In 1973 he became the first member from Ireland of the Club of Rome, whose 100 members were drawn from among scientists, humanists, economists, sociologists, educators and civil servants of Europe. At this time the Club was warning governments about the limits of non-renewable natural resources and the need therefore either to contain population growth or devise alternative resources, most notably in the book The Limits to Growth.

He became founder chairman of the National Library Society of Ireland in 1969, and between 1973 and 1976 he was chairman of the Institute of Public Administration (Ireland).

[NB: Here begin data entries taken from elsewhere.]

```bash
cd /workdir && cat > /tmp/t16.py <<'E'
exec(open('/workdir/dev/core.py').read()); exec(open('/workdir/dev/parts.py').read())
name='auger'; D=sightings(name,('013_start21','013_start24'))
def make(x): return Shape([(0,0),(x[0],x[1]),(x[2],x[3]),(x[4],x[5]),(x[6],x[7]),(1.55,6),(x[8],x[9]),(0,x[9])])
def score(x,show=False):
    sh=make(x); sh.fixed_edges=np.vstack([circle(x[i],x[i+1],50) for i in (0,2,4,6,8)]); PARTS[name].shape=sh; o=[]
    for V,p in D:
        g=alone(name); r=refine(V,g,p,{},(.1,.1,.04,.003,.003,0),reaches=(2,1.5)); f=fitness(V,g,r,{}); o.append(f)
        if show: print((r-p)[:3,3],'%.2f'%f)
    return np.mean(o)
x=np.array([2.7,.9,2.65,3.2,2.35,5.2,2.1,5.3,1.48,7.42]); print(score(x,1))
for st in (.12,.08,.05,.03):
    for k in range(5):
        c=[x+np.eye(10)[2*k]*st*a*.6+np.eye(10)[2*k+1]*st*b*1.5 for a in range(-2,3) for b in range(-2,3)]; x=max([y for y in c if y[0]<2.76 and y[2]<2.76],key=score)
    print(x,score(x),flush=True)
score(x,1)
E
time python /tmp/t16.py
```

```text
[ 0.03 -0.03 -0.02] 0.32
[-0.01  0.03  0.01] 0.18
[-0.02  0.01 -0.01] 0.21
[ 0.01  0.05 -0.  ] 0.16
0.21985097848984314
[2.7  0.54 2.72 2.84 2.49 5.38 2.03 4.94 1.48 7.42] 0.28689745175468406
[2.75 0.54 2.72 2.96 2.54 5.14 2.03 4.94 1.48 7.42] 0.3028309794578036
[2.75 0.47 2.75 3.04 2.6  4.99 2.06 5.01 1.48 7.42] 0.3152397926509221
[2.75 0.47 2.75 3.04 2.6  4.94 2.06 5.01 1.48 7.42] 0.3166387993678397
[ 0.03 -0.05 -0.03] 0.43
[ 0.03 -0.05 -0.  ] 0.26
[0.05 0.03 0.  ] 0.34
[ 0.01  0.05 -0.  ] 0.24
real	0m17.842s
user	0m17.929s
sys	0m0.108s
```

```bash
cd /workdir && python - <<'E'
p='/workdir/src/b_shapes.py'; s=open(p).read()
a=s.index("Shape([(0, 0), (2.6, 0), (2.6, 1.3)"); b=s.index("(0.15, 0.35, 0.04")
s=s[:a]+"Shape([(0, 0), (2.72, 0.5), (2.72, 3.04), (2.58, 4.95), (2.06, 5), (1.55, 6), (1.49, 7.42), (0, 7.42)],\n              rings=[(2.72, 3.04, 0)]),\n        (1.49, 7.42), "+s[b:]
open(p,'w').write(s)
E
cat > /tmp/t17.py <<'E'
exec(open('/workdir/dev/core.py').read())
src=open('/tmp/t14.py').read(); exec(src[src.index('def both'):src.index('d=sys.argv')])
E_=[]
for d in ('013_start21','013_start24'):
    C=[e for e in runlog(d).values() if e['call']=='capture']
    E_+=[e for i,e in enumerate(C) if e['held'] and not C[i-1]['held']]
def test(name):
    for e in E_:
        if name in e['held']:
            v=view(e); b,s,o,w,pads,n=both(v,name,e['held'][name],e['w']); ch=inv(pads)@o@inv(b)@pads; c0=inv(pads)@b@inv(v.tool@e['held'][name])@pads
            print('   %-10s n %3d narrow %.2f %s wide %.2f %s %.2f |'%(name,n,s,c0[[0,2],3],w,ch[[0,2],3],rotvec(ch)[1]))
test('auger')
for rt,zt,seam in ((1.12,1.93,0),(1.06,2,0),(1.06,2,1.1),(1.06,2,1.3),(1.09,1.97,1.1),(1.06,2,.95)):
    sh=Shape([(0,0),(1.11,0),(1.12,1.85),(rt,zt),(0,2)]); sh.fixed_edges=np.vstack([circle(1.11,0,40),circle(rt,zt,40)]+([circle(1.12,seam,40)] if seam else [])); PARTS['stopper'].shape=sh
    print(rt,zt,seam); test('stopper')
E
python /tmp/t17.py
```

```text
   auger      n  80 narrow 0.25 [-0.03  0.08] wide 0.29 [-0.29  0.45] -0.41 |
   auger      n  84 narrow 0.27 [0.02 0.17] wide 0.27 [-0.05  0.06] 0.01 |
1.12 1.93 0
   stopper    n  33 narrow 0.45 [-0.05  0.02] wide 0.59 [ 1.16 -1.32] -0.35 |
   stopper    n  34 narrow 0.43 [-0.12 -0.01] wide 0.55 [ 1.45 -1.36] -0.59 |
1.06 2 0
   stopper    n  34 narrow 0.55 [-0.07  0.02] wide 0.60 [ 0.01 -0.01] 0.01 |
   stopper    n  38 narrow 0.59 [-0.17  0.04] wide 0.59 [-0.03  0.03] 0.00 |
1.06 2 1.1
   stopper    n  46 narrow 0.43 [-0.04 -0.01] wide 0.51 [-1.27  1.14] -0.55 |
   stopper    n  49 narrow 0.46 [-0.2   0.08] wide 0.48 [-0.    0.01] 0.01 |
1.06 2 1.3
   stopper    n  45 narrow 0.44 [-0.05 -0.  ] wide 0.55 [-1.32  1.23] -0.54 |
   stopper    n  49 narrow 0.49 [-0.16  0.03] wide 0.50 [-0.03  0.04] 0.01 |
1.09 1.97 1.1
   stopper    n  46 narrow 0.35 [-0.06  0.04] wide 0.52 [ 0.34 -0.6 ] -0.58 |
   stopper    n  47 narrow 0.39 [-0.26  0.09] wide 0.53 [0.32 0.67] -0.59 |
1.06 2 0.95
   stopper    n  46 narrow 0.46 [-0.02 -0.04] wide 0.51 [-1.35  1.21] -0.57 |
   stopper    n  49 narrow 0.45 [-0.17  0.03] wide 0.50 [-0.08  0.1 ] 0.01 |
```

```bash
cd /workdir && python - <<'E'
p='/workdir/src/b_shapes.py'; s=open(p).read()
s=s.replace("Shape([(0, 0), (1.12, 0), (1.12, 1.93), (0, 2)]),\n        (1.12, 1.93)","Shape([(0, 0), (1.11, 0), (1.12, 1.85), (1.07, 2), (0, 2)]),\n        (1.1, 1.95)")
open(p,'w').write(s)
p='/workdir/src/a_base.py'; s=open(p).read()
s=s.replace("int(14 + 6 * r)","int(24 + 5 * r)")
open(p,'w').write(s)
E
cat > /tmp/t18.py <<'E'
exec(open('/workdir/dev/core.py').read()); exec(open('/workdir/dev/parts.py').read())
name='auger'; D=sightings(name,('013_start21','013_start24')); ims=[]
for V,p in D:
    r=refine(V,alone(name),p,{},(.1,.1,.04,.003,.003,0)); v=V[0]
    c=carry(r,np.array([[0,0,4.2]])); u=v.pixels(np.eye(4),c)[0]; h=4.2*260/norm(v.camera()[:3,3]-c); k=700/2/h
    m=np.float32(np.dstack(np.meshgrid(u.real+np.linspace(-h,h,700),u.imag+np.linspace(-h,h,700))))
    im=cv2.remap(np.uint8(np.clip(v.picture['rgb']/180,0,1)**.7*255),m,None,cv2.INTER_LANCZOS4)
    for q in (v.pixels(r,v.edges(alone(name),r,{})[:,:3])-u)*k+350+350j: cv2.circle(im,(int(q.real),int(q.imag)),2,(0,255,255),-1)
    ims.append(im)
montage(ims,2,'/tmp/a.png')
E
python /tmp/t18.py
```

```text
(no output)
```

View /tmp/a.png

Lynch was a member of the Royal Irish Academy, of which he was vice-president in 1971-72 and treasurer between 1972 and 1980.

==Civil rights==
Lynch was chairman of the Irish Anti-Apartheid Movement in the early 1970s, while chairman of Aer Lingus. During the same period he contributed to the Irish Council for Civil Liberties and the Movement for Peace in Ireland.

==Selected bibliography==
- Lynch, Patrick (1969). "Ireland in the War Years and After, 1939-1951"
- Lynch, Patrick (1960). "Guinness's Brewery Irish Economy, 1759-1876"
- Lynch, Patrick (1979). "Whither Science Policy"
- Lynch, Patrick (1966). "The Irish Struggle 1916-1926"
- Chubb, Basil (1969). "Readings in Irish Public Administration"
- Lynch, Patrick (1987). "Essays in memory of Alexis FitzGerald"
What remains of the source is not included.